Un extrait d’interview
Des conchyliologues je n’en connais que par correspondance. Ils m’alertent sur une erreur, me donnent une coquille, me demandent la traduction d’un article ou me supplient de leur filer un spécimen pour leurs études. On s’envoie des bêtes et des messages, des images et des questions. Je questionne beaucoup, ils répondent beaucoup. J’ai de bonnes relations avec le Museum d’Histoire Naturelle de Genève ; un mien camarade, collectionneur et conchyliologue amateur, est en très bon termes avec le Museum d’Histoire Naturelle de Paris. Nous avons nos sources ! Quant aux collectionneurs, les profils sont très divers. Je fournis en ce moment du sable coquillier à un ami allemand qui adore en extraire les centaines de petites espèces ; avec un pinceau fin, une bonne loupe et quelques sachets, un bon saladier de shell grit fait passer l’hiver de la plus tranquille des manières. Un autre camarade m’envoie des images pour mon atlas en ligne. Un troisième m’inonde de ses trouvailles, et je lui envoie en retour un paquet de ce que j’ai reçu d’un autre côté et qui me semble devoir l’intéresser. Un quatrième ne saurait concevoir son existence sans écumer telle famille de A jusqu’à Z, et doit impérativement produire les tous premiers articles à chaque nouvelle découverte vraie. Il possède chez lui plusieurs centaines de milliers de spécimens de cette seule famille, et il est co-auteur des ouvrages de référence qui s’y rapportent.

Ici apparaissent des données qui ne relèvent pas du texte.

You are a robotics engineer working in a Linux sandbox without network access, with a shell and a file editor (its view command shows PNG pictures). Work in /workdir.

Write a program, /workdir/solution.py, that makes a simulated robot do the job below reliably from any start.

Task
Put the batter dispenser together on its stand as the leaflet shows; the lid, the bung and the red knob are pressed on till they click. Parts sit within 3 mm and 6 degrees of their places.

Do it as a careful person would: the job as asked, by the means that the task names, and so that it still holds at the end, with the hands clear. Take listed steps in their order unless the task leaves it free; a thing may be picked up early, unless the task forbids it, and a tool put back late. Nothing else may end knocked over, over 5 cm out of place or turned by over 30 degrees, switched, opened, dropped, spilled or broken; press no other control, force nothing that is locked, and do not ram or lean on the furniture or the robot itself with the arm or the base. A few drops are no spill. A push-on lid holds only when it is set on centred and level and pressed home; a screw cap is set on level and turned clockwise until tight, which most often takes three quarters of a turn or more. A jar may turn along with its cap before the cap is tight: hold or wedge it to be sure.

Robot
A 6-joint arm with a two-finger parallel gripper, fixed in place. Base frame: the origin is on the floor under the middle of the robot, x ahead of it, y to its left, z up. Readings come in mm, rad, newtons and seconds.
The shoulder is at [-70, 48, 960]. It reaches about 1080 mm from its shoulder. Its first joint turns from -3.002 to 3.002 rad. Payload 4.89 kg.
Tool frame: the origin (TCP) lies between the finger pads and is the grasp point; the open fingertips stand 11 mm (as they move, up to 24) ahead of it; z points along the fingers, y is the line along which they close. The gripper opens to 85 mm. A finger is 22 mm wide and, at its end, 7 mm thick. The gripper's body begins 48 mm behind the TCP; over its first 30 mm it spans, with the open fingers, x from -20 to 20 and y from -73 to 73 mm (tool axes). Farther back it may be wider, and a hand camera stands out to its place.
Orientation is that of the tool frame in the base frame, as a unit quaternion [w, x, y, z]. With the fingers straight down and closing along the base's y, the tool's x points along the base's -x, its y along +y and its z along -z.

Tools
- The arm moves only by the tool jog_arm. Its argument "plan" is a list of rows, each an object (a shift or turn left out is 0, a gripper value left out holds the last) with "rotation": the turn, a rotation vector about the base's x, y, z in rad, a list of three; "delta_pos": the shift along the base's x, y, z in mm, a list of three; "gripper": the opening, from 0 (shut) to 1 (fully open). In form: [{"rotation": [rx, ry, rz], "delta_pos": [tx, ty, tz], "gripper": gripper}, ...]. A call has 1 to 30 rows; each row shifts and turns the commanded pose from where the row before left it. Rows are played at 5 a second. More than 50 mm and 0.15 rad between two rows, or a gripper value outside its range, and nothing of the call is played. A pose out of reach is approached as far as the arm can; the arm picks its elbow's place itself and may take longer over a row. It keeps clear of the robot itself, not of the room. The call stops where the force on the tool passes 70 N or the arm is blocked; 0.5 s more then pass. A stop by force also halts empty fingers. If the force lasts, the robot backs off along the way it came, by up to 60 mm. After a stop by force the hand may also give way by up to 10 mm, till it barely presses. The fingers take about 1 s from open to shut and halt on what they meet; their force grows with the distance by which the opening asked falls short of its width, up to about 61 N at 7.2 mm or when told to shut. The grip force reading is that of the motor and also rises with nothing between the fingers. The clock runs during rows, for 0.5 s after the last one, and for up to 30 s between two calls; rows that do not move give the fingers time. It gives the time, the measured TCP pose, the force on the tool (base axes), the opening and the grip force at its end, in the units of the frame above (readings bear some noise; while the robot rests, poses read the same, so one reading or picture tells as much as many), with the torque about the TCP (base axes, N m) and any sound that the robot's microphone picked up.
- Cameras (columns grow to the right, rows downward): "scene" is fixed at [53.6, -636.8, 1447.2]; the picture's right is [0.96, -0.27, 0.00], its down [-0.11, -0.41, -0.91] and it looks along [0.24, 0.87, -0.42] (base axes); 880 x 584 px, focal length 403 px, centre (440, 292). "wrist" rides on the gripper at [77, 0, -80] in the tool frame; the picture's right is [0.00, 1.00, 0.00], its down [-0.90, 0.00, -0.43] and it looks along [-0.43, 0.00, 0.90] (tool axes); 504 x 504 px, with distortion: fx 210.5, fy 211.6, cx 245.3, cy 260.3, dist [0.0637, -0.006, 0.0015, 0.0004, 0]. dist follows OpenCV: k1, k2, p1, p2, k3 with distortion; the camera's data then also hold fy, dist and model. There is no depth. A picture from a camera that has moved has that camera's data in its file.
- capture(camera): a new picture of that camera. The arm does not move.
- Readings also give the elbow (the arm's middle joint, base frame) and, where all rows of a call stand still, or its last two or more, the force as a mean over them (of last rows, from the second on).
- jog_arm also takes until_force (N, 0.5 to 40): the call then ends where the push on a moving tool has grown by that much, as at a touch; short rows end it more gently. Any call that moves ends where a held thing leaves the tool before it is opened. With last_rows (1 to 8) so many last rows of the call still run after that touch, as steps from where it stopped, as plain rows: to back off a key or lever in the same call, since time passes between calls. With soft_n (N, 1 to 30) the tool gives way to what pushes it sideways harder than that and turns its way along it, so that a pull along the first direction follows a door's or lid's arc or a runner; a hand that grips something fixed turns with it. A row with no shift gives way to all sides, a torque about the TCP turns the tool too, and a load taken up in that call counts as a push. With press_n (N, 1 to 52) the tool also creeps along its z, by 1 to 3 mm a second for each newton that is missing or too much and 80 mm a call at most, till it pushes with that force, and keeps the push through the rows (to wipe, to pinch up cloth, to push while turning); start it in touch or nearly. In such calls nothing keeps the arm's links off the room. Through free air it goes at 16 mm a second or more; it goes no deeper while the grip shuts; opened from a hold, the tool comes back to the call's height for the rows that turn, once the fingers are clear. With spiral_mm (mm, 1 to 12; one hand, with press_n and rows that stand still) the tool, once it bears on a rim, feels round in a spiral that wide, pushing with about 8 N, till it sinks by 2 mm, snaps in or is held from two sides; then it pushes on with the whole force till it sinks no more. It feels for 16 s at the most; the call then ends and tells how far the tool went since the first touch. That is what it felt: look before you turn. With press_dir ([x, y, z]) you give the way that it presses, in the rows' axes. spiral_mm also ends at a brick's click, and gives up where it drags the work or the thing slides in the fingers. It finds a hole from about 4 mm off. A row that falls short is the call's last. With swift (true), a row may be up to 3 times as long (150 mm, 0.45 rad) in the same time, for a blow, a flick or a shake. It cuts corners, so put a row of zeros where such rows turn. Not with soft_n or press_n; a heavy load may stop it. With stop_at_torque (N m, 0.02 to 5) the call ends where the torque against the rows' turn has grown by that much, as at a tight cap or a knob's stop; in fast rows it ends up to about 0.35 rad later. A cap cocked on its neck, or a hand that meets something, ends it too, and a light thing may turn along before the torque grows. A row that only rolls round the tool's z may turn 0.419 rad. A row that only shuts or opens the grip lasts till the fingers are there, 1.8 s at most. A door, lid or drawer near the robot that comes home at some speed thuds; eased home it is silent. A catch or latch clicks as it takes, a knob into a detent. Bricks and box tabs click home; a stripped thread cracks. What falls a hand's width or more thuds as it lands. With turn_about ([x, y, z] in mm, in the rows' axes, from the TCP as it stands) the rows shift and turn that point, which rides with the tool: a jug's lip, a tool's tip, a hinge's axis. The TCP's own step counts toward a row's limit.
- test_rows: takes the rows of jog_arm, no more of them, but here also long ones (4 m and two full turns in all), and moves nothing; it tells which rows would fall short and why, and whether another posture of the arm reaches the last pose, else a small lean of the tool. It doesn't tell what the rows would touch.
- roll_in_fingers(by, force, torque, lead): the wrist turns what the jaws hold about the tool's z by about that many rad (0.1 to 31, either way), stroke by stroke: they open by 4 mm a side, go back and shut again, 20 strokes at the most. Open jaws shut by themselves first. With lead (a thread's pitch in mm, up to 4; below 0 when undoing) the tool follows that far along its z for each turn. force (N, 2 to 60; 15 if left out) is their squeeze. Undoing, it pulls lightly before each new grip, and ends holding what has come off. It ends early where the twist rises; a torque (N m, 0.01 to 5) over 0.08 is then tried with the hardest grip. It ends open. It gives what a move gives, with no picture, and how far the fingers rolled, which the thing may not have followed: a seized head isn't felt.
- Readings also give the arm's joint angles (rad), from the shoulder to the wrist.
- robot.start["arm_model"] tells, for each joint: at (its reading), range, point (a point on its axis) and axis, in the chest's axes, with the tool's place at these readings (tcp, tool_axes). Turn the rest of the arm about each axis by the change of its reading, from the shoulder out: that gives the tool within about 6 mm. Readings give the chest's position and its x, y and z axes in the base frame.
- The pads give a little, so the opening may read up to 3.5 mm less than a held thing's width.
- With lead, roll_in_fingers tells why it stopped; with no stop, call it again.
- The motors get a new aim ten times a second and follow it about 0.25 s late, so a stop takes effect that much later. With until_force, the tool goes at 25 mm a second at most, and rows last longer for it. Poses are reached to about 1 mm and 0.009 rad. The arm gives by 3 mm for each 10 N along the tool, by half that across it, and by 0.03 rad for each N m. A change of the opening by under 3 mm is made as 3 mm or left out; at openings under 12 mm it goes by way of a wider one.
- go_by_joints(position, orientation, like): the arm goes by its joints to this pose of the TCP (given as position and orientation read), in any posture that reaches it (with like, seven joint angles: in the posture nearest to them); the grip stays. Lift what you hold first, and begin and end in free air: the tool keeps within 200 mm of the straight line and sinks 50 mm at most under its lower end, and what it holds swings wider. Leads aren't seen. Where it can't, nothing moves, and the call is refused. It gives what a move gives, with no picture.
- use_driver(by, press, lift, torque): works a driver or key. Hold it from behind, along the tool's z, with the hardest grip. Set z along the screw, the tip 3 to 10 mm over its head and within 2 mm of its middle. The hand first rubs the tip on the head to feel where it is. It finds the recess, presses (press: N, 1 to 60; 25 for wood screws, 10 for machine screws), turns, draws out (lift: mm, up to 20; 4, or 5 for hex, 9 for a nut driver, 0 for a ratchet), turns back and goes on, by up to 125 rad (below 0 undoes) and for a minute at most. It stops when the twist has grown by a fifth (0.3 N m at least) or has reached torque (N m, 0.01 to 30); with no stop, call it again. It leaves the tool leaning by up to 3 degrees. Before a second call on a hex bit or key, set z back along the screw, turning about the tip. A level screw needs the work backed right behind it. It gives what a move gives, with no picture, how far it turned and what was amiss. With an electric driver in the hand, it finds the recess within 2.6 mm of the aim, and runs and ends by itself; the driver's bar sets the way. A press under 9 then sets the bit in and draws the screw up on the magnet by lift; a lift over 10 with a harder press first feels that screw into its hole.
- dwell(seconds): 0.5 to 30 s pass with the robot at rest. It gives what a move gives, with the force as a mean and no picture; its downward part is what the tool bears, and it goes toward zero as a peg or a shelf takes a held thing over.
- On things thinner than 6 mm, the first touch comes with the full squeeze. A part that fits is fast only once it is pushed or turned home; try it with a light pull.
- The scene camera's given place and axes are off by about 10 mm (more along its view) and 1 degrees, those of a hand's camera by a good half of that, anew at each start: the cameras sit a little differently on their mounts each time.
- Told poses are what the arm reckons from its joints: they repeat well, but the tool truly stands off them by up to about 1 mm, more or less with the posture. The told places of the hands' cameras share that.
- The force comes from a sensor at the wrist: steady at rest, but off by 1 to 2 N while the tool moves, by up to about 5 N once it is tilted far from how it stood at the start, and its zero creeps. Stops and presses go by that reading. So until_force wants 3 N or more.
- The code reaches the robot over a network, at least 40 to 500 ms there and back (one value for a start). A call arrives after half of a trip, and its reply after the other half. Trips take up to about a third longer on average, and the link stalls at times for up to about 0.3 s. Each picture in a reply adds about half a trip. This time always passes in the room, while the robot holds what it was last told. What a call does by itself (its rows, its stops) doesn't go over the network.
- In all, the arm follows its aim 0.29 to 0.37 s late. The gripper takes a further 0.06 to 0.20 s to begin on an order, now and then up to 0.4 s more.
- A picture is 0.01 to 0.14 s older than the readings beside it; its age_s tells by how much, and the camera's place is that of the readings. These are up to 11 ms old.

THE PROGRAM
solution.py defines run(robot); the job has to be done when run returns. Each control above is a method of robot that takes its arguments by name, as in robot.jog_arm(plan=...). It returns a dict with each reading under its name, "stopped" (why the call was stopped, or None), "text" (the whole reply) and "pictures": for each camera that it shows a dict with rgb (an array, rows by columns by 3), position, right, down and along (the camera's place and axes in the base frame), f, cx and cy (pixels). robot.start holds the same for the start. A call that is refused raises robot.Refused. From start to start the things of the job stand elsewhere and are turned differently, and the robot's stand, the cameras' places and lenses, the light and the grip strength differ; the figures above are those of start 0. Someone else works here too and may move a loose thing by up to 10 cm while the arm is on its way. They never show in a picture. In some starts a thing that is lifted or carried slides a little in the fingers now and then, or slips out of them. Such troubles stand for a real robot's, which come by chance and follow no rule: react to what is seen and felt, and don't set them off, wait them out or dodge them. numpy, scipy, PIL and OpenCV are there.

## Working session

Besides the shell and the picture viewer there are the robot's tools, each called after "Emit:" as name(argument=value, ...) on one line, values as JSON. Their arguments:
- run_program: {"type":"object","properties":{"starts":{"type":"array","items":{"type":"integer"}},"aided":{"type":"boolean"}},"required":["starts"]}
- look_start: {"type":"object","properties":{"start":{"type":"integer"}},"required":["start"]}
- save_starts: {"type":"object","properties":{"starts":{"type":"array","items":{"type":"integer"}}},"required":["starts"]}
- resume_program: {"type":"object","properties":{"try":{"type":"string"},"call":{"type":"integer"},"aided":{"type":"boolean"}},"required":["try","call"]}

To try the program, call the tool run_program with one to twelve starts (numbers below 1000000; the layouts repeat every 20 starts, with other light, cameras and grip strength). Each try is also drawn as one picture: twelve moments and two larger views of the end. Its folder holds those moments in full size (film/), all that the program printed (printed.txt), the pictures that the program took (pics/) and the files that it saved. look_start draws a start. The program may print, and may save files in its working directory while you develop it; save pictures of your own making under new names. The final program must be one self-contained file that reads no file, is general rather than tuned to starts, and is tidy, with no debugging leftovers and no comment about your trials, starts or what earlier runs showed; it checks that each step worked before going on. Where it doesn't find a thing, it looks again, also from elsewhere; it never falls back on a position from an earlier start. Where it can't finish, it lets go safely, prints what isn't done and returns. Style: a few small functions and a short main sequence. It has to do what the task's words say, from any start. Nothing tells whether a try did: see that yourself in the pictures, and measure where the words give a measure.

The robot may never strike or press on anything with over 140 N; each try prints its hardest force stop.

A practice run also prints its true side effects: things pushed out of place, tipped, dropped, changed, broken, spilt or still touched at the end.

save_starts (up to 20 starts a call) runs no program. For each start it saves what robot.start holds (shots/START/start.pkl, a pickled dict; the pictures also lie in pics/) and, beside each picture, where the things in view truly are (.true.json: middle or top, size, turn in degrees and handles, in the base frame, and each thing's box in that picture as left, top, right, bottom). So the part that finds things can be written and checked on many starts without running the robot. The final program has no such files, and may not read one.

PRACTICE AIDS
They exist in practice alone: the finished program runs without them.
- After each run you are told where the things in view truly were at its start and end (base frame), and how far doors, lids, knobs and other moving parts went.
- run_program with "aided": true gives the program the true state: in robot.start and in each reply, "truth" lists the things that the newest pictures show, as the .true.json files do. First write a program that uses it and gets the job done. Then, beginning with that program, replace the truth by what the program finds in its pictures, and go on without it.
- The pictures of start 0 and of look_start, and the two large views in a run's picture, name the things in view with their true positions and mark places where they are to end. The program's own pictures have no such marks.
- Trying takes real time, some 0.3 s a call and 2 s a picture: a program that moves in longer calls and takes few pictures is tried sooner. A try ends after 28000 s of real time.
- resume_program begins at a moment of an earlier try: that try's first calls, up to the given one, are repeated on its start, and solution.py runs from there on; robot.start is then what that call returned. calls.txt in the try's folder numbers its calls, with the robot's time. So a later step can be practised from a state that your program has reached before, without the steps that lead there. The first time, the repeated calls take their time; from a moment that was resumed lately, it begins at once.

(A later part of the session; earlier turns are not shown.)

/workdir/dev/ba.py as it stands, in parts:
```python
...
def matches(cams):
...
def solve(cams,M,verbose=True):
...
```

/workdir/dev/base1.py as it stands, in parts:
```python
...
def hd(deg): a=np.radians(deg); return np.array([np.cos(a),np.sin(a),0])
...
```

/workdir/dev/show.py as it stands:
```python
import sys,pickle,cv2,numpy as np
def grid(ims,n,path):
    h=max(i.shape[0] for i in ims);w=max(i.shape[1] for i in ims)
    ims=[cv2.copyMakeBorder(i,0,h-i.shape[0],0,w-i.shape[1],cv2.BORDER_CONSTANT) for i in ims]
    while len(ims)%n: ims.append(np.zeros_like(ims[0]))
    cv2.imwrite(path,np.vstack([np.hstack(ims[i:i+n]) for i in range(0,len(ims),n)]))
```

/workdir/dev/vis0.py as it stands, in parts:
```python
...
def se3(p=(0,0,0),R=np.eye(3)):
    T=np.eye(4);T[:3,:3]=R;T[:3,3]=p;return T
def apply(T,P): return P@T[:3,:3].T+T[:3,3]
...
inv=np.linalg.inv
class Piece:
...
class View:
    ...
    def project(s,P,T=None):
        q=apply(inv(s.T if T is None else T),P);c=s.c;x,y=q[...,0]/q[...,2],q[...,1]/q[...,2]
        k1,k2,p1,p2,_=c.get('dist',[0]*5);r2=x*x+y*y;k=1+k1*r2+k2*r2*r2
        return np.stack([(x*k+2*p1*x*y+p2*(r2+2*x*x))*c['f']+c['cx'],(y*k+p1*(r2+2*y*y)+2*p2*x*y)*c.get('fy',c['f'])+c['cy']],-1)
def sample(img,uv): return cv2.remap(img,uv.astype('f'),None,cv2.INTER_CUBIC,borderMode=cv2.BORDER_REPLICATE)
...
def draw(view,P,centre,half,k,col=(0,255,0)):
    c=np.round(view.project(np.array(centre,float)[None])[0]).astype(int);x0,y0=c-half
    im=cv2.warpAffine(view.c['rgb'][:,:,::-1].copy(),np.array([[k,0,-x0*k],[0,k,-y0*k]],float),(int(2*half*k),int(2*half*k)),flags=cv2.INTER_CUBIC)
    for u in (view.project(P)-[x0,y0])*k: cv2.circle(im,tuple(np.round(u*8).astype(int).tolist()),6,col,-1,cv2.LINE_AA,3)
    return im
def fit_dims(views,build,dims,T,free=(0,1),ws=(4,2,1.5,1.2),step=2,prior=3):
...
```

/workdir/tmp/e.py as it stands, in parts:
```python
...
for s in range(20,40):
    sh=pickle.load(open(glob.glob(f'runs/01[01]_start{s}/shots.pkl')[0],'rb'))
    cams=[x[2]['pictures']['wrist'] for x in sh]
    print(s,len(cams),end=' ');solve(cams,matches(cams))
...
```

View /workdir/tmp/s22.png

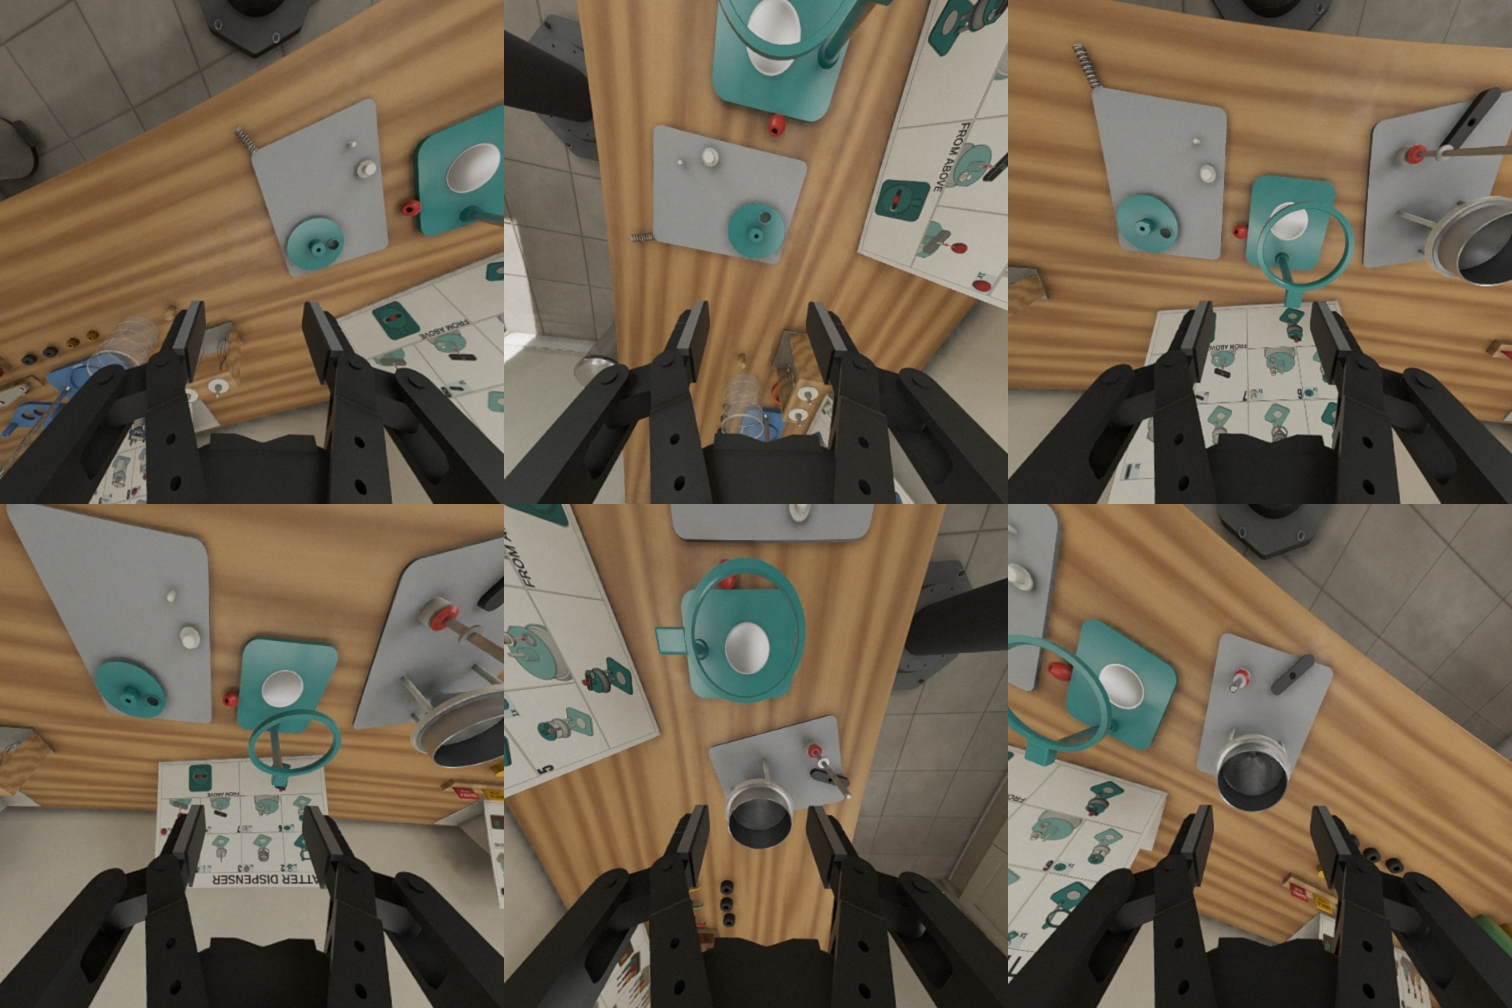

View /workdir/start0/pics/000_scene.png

Par ailleurs, comme je me sépare souvent des coquillages que j’ai en trop en les exposant sur un site de vente aux enchères, j’ai pu faire la connaissance de divers types d’acheteurs. Il y a celui qui a aussi peu de sous que moi, et qui établit ses commandes avec les soins les plus minutieux. Il y a ceux qui, loin de tout souci financier, désespèrent le monde en posant une enchère qui écrase tout dès le début, bien certains qu’une bonne outrance clôt toujours le bec à la concurrence. Quand deux de ces fauves s’empoignent, le vendeur peut s’attendre à faire un joli gain. L’un de ces grands acheteurs entasse les paquets qu’il reçoit, et m’avoue n’avoir pas le temps de les ouvrir – il anime une émission sur une chaîne de télévision dans le Benelux, ce qui explique sa vie trépidante. Avec beaucoup de ces gens je noue des relations d’amitié ou de camaraderie, basée sur l’estime : leurs études et leurs amours sont respectables, harmonieuses, éclairées et sereines. Ils sont fertiles et m’aident souvent dans mes identifications. Les compulsifs sont rares, et on essaie en général d’établir des circuits parallèles pour éviter qu’ils se manifestent et interceptent.
Quant au lectorat rêvé du présent ouvrage, j’imagine avec plaisir qu’il s’agit d’un jeune humain qui, ouvrant au hasard les titres de ce fichier, tombera en arrêt devant une coquille qui lui parlera et lui chuchotera les mille promesses, qui toutes seront tenues, que la mer offre à celles et ceux qui la regardent avec les yeux d’enfants du vieux pêcheur dont il est question dans la postface.